Wednesday January 30, 2008
JTop on the NetBeans Platform
Charlie Hunt, one of Sun's performance gurus, is in town (where "town" equals "Prague, Czech Republic") and we've been studying the JDK's JTop plugin for JConsole, with a view to porting it to a NetBeans module. Let me tell you, it was not easy to figure out, at least initially. JTop consists of a class that extends JConsolePlugin, which integrates with JConsole, as well as a JPanel, which provided the actual user interface. We ended up dumping the JConsolePlugin class completely. There was nothing we needed from it.

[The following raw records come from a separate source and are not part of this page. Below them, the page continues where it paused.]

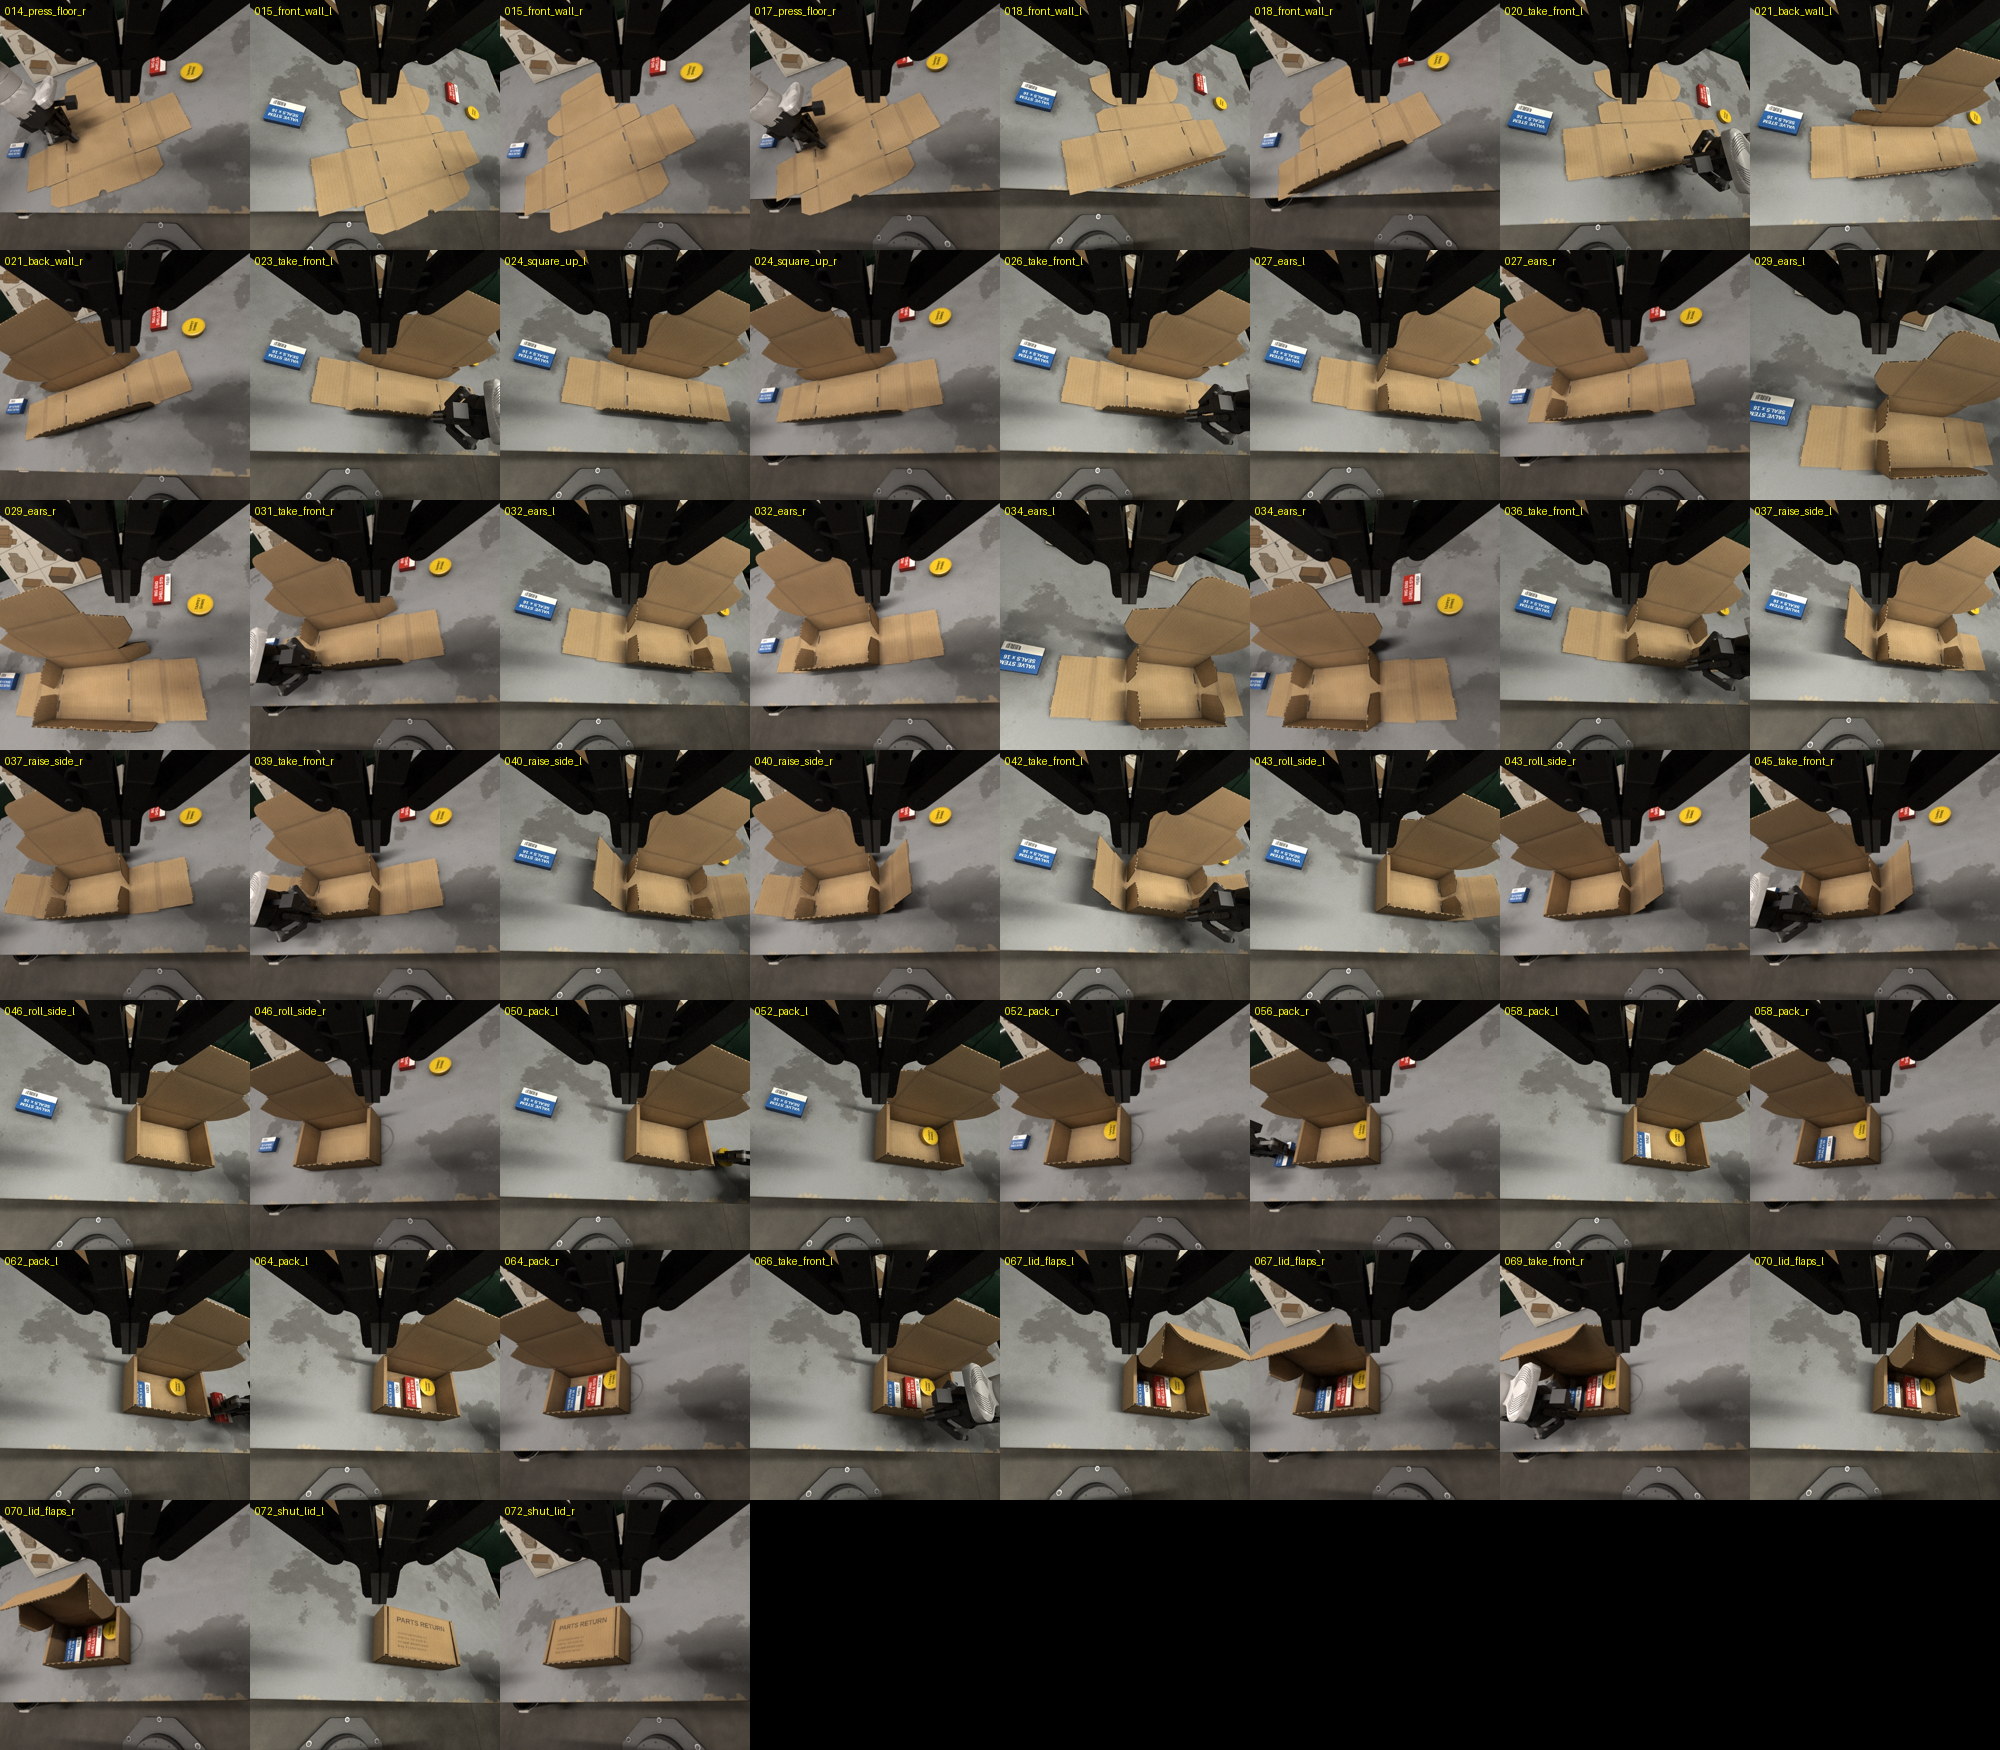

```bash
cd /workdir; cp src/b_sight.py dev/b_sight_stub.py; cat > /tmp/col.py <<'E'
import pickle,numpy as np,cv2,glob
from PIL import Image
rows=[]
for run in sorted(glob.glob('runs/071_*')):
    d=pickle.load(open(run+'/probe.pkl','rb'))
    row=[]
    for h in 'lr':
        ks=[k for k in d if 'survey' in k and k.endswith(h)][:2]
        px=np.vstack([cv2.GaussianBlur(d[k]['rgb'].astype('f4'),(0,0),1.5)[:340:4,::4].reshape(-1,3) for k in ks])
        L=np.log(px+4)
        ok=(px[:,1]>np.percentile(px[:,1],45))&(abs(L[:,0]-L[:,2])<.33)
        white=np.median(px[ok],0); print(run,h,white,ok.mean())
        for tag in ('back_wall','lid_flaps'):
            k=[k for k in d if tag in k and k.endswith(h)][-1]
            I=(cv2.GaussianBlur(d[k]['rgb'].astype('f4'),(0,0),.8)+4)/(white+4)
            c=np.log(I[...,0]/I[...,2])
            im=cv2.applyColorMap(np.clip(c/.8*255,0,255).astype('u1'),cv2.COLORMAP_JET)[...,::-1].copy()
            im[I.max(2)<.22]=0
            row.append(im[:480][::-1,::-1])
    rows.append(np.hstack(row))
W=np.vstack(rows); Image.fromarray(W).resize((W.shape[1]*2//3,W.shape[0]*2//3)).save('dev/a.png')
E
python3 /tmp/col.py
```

Then we moved most of the content from the sample's other class, i.e, the JPanel, into a TopComponent, which integrates with the NetBeans Platform. We initially simply wanted to call the JPanel from the TopComponent and then add it to the TopComponent. I think that probably failed because the JPanel might have been getting instantiated (at least) twice. So we moved everything into the TopComponent, ran the NetBeans Platform, and there it was:
We also installed it into the Visual VM:
...and into NetBeans IDE:
In the latter case, we encountered a lot of problems because, as we eventually discovered, the Visual Web Pack has a security manager that conflicts with the security manager set in the tools.jar, which is where the JConsole API is located. We tried in vain to set security policies in various places before we discovered the culprit and then simply excluded the Visual Web Pack from the IDE. Then the JTop plugin worked without a problem.
And, because the original JTop plugin uses the cool new JDK6 SwingWorker class, the TopComponent is updated automatically in the background and the thread information is continuously current. Hurray!